Cars is the first Pixar movie to be released since the studio was acquired by Disney, but it’s a watershed moment for the studio for another, more important reason — it marks their first significant departure from the basic premise of their first six full-length features.
From Toy Story (1995) to The Incredibles (2004), Pixar films have always been set in our world. Each plot unfolds in a contemporary American universe, inhabited by human beings. Each of these films explores a part of this world unseen in everyday life: Toy Story and Toy Story 2 imagine our toys coming to life whenever our backs our turned, A Bug’s Life‘s drama occurs on a scale too small for our eyes to perceive, Monsters Inc. takes place in a universe that parallels and intersects with our own, Finding Nemo takes place under water, and The Incredibles fleshes out the secret lives of super heroes that walk amongst us.

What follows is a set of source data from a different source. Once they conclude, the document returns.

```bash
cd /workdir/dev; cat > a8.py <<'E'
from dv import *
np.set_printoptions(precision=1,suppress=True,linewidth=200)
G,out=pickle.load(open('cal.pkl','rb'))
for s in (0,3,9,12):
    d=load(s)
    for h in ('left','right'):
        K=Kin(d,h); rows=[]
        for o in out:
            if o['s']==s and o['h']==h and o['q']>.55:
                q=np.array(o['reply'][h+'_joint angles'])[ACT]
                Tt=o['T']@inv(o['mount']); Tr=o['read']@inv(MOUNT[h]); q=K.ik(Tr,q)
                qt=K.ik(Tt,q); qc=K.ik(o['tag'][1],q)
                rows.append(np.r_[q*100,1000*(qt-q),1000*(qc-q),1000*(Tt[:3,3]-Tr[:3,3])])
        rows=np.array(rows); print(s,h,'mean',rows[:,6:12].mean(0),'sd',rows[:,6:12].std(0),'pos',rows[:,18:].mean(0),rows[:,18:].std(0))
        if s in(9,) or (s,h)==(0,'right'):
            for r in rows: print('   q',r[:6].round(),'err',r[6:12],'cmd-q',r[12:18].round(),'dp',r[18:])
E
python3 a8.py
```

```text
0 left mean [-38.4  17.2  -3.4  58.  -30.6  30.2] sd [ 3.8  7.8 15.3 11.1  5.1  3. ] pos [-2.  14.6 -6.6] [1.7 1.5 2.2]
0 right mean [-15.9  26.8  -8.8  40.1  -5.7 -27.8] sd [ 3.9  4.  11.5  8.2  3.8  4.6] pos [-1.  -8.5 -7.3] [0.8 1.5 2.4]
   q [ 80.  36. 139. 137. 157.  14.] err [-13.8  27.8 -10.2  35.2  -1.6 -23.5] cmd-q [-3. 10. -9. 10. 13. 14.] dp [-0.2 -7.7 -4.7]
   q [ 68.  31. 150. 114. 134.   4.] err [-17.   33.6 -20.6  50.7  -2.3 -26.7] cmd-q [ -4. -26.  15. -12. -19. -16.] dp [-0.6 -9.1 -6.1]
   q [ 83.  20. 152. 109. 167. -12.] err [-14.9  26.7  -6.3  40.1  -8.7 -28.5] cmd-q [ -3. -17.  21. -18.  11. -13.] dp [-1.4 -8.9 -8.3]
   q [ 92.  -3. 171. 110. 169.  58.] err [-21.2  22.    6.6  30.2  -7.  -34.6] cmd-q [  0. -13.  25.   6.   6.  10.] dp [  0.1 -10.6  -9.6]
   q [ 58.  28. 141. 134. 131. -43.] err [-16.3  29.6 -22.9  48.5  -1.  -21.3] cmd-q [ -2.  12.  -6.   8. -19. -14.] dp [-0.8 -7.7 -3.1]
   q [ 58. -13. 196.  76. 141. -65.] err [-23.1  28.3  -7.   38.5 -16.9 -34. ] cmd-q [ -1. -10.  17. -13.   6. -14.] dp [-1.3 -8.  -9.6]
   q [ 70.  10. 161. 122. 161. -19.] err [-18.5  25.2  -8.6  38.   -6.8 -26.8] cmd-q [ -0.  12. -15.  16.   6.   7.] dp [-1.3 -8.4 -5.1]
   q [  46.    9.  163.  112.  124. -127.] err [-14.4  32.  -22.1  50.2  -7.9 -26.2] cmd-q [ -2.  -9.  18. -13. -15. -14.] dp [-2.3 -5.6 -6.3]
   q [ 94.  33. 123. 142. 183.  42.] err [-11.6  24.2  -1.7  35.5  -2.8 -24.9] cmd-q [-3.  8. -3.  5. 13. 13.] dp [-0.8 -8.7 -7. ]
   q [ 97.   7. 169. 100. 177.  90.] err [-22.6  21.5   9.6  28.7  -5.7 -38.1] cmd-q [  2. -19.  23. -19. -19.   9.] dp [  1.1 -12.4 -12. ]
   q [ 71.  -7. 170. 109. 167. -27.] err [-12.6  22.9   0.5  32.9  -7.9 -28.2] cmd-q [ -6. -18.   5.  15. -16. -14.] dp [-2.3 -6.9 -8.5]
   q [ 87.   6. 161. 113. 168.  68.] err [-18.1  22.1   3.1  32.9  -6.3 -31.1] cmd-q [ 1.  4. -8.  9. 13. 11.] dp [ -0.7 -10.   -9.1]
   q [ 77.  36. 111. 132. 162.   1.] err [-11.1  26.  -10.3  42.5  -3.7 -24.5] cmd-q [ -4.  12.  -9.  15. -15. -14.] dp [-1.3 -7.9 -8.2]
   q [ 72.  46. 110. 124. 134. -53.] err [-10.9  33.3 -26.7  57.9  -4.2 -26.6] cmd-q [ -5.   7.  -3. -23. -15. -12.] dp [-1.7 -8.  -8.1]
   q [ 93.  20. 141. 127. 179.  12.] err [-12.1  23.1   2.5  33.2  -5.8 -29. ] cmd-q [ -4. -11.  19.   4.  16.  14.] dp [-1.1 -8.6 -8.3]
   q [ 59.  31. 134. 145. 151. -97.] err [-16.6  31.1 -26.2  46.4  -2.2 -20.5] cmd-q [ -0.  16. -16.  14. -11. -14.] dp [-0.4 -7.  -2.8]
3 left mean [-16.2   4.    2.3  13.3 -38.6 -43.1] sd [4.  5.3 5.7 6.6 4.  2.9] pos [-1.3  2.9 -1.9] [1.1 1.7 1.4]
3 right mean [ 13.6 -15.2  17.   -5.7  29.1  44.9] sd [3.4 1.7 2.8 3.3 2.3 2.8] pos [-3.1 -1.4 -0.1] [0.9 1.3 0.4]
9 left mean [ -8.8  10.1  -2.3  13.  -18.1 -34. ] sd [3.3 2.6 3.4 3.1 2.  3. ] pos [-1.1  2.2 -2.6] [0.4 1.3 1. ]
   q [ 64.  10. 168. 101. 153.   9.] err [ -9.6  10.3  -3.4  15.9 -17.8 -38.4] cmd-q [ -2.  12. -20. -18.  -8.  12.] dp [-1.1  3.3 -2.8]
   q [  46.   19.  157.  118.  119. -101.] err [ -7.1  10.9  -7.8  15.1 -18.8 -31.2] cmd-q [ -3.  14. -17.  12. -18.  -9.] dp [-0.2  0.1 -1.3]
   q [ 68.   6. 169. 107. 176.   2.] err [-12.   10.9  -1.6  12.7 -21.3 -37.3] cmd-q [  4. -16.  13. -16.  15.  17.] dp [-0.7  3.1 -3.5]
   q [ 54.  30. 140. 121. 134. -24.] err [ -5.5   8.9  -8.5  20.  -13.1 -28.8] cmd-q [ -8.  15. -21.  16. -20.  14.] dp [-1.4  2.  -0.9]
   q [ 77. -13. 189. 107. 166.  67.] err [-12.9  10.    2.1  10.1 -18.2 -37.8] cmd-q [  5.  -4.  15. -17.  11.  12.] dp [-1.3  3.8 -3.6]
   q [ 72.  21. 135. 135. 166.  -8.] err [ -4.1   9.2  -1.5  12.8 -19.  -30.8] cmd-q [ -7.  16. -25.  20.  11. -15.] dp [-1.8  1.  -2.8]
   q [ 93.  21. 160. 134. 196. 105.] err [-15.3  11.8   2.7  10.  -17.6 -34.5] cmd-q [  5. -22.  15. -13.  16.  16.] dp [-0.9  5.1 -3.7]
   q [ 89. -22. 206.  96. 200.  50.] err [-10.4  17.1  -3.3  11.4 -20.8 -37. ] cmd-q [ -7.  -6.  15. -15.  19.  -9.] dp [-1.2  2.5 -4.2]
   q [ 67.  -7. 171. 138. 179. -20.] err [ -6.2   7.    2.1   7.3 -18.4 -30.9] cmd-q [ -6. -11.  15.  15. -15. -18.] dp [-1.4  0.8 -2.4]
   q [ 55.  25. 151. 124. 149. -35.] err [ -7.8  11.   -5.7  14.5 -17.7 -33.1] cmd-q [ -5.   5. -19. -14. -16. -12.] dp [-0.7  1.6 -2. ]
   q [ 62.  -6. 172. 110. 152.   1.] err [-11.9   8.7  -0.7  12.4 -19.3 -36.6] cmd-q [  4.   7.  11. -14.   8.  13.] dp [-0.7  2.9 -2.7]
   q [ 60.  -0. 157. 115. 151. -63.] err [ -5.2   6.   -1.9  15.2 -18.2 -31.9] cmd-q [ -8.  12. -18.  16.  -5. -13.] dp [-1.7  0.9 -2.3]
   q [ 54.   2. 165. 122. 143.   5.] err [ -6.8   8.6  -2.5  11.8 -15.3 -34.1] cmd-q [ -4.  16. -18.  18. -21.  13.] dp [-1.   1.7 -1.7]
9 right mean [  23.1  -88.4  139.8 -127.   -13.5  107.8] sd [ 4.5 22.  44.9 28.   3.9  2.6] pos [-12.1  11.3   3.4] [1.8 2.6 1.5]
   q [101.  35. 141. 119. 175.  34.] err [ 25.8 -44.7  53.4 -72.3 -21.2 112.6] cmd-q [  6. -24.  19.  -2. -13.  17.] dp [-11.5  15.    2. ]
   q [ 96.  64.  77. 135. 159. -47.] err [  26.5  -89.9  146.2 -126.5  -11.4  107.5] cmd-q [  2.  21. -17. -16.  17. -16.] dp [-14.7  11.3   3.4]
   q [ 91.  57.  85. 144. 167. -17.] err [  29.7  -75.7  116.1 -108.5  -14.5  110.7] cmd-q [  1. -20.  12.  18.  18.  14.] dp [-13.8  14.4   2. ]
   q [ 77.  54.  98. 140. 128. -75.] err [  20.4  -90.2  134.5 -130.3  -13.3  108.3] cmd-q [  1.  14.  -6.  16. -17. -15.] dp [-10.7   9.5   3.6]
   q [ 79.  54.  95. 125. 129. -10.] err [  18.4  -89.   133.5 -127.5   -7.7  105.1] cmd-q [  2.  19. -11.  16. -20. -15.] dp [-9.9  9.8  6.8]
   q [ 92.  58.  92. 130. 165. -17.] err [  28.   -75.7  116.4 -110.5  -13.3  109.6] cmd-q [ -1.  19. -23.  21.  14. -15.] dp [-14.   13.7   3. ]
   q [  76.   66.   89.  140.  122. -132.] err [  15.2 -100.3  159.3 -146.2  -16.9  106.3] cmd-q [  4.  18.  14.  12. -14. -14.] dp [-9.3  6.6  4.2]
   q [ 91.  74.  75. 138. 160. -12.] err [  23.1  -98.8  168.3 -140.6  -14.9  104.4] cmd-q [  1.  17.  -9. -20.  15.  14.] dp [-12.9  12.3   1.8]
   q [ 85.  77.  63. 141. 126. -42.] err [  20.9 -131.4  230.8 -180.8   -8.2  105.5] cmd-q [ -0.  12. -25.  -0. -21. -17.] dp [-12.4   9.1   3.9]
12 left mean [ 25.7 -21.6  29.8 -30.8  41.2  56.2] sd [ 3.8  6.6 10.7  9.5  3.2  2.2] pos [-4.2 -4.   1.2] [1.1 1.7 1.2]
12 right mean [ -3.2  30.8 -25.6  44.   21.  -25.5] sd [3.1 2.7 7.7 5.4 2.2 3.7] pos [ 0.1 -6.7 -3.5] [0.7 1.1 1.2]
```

In Cars, for the first time, human beings are absent. Except, of course, they're not. Here is a world in which the rock formations of the American southwest resemble tailfins, in which "cows" are tractors, and in which even the bugs are miniature Volkswagens with wings. But where did these cars come from? What God wrought these creatures in His (or Her) own image?
In one telling scene, Radiator Springs' oldest resident Lizzie (Katherine Helmond) gestures towards a picture of her husband, the town's founder Stanley (like Lizzie, a Model T Ford). This begs a question: what where Stanley's forefathers? Horses? As in last year's Robots, human beings might be absent from this world, but their presence looms over it hauntingly.
The first six Pixar films are effective at fueling young (and young at heart) imaginations because they operate in much the same way. They make sense of the wider, unfamiliar world by imposing a child's understanding of human society on inanimate objects, animals, and nightmares. They take lessons from the World I Understand and apply them to the World I Don't.